Real Short Book Reports
Aug. 2nd, 2007 05:05 pm![[personal profile]](https://www.dreamwidth.org/img/silk/identity/user.png)
...aka, this week's reading.
(Published in accordance with the Tenets of Book Reporting and the support of Viewers Like You.)
So far this year...
#1 -- Ursula K. Le Guin, The Tombs of Atuan
#2 -- Ursula K. Le Guin, The Farthest Shore
#3 -- Ursula K. Le Guin, Tehanu
Not-#4 -- Neil Gaiman Anansi Boys
#4 -- John Scalzi, The Android's Dream
#5 -- Carrie Vaughn, Kitty Takes A Holiday
#6 -- Caitlin R. Kiernan, Daughter of Hounds
#7 -- Caitlin R. Kiernan, Threshold
#8 -- Catherynne M. Valente, In the Night Garden
#9 -- James Ellroy, The Cold Six Thousand
#10 -- Minister Faust, From the Notebooks of Doctor Brain
#11-17 Ru Emerson, Night-Threads 1-6
#18 -- Louse Cooper, Avatar
#19 -- Meredith Ann Pierce, The Darkangel
#20 -- Katherine Paterson, Bridge to Terabithia
#21 -- Richard Peck, Remembering The Good Times
#22 -- Patricia A. McKillip, The Forgotten Beasts of Eld
#23 -- Nick Mamatas, Under My Roof
#24 -- Christopher Fry, The Lady's Not For Burning
#25 -- Terry Pratchett, Thud!
#26 -- Eliot Fintushel, Breakfast With the Ones You Love
#27 -- Terry Pratchett, Men At Arms
#28 -- Justine Larbalestier, Magic Lessons
#29 -- Holly Black, Tithe
#30 -- Ilona Andrews, Magic Bites
#31 -- Holly Black, Ironside
#32 -- Nicola Griffith, The Blue Place
#33 -- Nicola Griffith, Stay
#34 -- John Scalzi, Old Man's War
#35 -- Caitlin R. Kiernan, Low Red Moon
#36 -- Michael Chabon, The Yiddish Policeman's Union
#37 -- Lois McMaster Bujold, The Hallowed Hunt
#38 -- Robert Charles Wilson, Spin
#39 -- Art Spiegelman, Maus I
#40 -- Grant Morrison, Arkham Asylum
#41 -- Scott Lynch, Red Seas Under Red Skies
#42 -- Liz Williams, Snake Agent
#43 -- Lois McMaster Bujold, The Sharing Knife: Legacy
#44 -- Elizabeth Bear, Whiskey and Water
#45 -- Melissa Marr, Wicked Lovely
#46 -- Sarah Monette, The Mirador
#47 -- Elizabeth Bear and Sarah Monette, A Companion to Wolves
#48 -- Cherie Priest, Not Flesh Nor Feathers
I liked this...hm. Better than the Wings to the Kingdom, not as much as Four and Twenty Blackbirds. I can still zip through Priest's books in an evening each: the prose is really smooth and accessible and doesn't poke at you or obstruct. The vividness of scene, of grounding that really made Four and Twenty Blackbirds is back; I feel more like Eden is tied into her world again. She has stakes and belongs there, which was something I was missing with Wings,those ties to home and family.

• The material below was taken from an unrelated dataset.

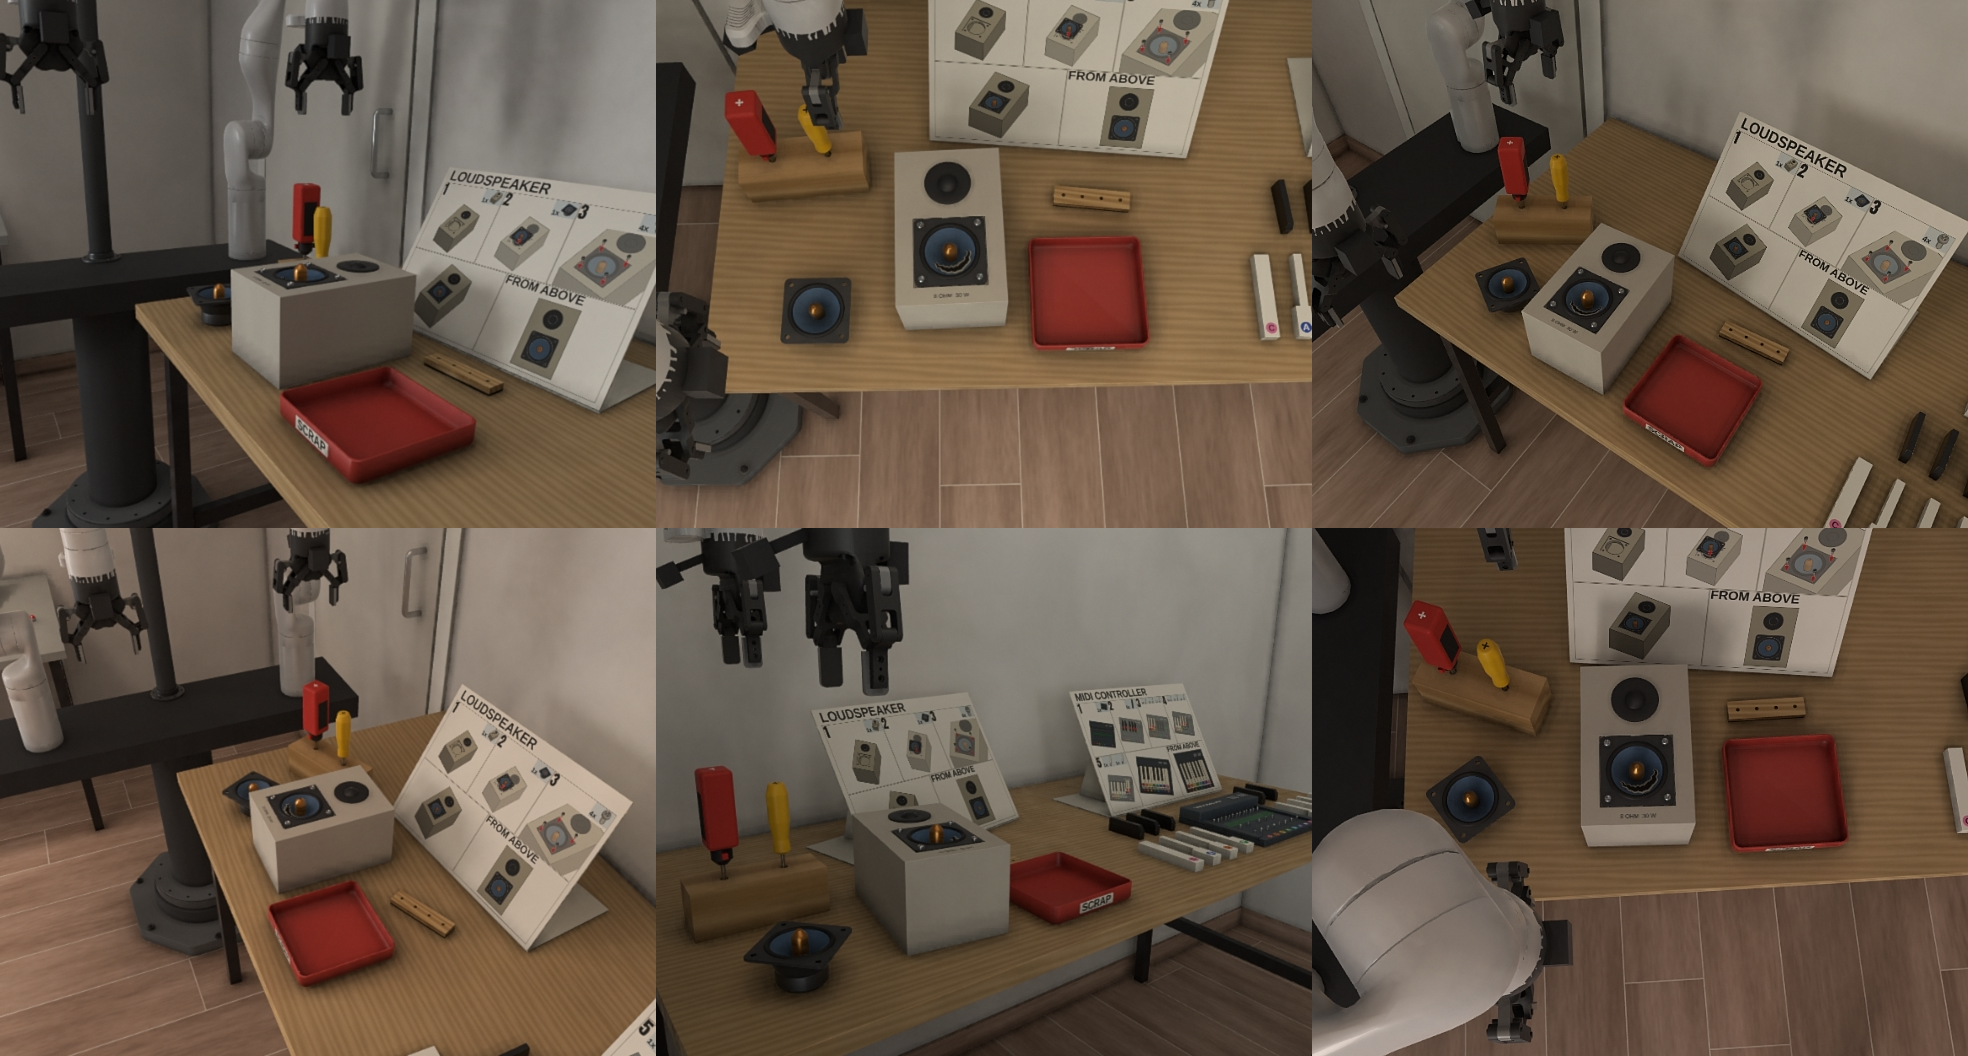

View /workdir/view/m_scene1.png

There are a few holdovers that kicked me out some, like Eden's apparent ability to gather a Scooby Gang (tm) of new characters to replace ones that left in Wings that she was supposedly always friends with, but didn't show up in previous crises (yes, I know this is unfair, it's hard to introduce new characters, but it does feel like a guest spot). There are plotting issues: I figured out what the river zombies wanted light-years before Eden got there, and I felt as if some of the ending was achieved by deus ex and withholding of information from the reader.
But again, it's the scene. It's this alive place, Priest's Chattanooga, and once the shit starts to hit the fan and people lose their homes, emotionally fall apart, cope with natural disaster, it really hits its stride. This is a hurricane book. It's a book about unstoppable, unappeasable forces coming to take away your plans and what you do, and how you cope with that, because what you have to say about it doesn't mean much. The core of this book is honest.
My life is not changed, I am not permanently impacted, but I am satisfied. Good read.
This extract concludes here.